Конечно, с недоверием к большим словам, большому словесному жесту, к звенящему голосу, дело обстоит не так просто. У него есть свои основания: большие слова легко использовать для лжи. Восприятие наследия Вергилия в последние два столетия в определенной мере стоит в тени вопроса о Вергилии как «певце Августа», «певце империи». Для господствующего умонастроения XIX столетия, сформированного, во–первых, романтическим и позитивистско–натуралистическим влечением к необработанному, неприкрашенному, спонтанному или казавшемуся таковым и отвращением к праздничной прибранности и учтивой церемонности нормативной поэтики, во–вторых, либеральным негодованием против цезаризма, монархии и всех подобных вещей, — для этого образа мыслей поэзия Вергилия, и без того одиозная как «искусственный» и «подражательный» эпос, как прообраз постылого классицизма, как торжество дисциплины над стихией, была вдвойне и втройне одиозна, как поэзия «придворная» и «льстивая», чуть ли не «заказная» и «казенная». Таковы были чувства многих: «Вергилий казался им певцом рождающейся Римской империи — если не наемным, а искренним, то тем хуже для него»[4]
. Постепенно перед лицом проблемы «Вергилий и Рим Августа» выявляются две крайние эмоциональные позиции. Первая из них, продолжающая либеральную традицию XIX века, сводится к тому, что «августовские» мотивы поэзии Вергилия, рассматриваемые как простая функция раннеимперской пропаганды, суть позорное пятно на облике поэта, и если мы не решаемся без дальних слов его осудить и дисквалифицировать, мы, во всяком случае, должны находить ему смягчающие обстоятельства и, так сказать, за него извиняться. Вторая точка зрения, связанная с отталкиванием от либеральной традиции XIX века и характерная, в частности, для некоторых ведущих вергилиеведов немецкой школы (например, К. Бюхнера), характеризуется безоговорочной, не терпящей возражений оценкой «августовских» мотивов как непререкаемо истинного осмысливания исторической необходимости, которая права уже тем, что необходима.Пытались делать и активные политические выводы из «мудрости Вергилия», разумеется всякий раз зависящие от позиции того или иного интерпретатора. Профашистские историки и филологи Германии и Италии, писавшие, между прочим, по случаю юбилея Августа в 1937 году, не замедлили свести уроки
Вергилия
к апологии сильной власти как таковой. Напротив, в речи того же Бюхнера, произнесенной сразу после разгрома Германии, Вергилий оказывается изобличителем гитлеризма: нацисты, своевольцы, взбунтовавшиеся против объективной логики истории, против разумного смысла «судеб», уподоблены Турну (что довольно обидно для этого персонажа «Энеиды», благородного при всей ложности его выбора, — но это в скобках). Бюхнер, конечно, ближе к истине, чем его фашизоидные коллеги: осуждение своеволия, непослушания истории — более глубокий смысл «Энеиды», чем апология власти. Курьезно, однако, до чего просто средствами интерпретации поворачивать предполагаемый совет двухтысячелетней давности на сто восемьдесят градусов.Для одних Вергилий похож на существо, которое в прошлые века называли льстецом, а в нашем веке предпочитают называть официозным пропагандистом; для других он «пророк» и «провидец» — и все это за одни и те же его слова. Ясно, что ни одна из крайних точек зрения — ни либеральная, ни антилиберальная — не соответствует существу Вергилиевой поэзии. Сама их однозначная жесткость несовместима ни с глубоким страданием, лежащим в основе этой поэзии, ни с несравненной деликатностью Вергилия.

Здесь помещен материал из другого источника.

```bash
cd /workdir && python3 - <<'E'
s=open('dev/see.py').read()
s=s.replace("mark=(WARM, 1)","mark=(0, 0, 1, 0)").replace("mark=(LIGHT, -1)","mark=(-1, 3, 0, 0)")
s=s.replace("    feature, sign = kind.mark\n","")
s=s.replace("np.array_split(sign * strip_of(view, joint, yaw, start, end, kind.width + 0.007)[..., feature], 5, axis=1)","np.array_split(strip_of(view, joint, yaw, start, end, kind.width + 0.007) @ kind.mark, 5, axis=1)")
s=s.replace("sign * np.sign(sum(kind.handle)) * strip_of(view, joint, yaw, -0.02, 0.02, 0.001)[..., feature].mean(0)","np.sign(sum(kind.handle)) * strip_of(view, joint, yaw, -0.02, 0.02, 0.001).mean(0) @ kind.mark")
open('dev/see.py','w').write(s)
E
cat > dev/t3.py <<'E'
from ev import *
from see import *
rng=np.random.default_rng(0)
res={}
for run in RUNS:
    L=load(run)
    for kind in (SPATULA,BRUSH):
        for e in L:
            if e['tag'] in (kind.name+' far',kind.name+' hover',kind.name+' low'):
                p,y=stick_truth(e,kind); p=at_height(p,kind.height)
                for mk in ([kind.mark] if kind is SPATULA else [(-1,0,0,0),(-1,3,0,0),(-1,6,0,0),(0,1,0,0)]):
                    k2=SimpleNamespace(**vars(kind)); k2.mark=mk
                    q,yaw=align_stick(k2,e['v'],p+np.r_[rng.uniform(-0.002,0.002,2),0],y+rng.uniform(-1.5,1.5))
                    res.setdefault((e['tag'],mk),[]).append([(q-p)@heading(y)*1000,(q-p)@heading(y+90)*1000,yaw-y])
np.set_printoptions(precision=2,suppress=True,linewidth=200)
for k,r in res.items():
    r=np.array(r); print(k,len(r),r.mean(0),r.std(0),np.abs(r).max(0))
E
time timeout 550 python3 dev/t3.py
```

Вспомним: Титир из первой эклоги радуется, что держатель власти его пощадил, он полон к нему самой искренней благодарности и готов назвать его богом — но он, как и его поэт, совершенно отчетливо видит рядом с собой Мелибея, которого та же власть не пожалела и не спасла, который должен без всякой вины идти в изгнание, и оба, Титир и поэт, не отворачиваются от его беды; плач Мелибея звучит ничуть не менее громко, чем благодарения Титира, это две стороны единой, очень непростой правды, и Вергилий ничего не делает, чтобы дать одной из двух чаш весов несправедливый перевес. Или еще лучше: Эней покинул Д и дону по прямому приказу богов, во имя долга перед будущим, причиняя своему сердцу жестокое насилие, — но когда он встречает тень Дидоны в мире теней (кн. VI, 455—475), уверенность в своей правоте, точное знание о своей правоте ничуть не защищают его от чувств боли и стыда; ни
долг, ни собственное страдание не дают ему алиби, он виноват, ему некуда деваться.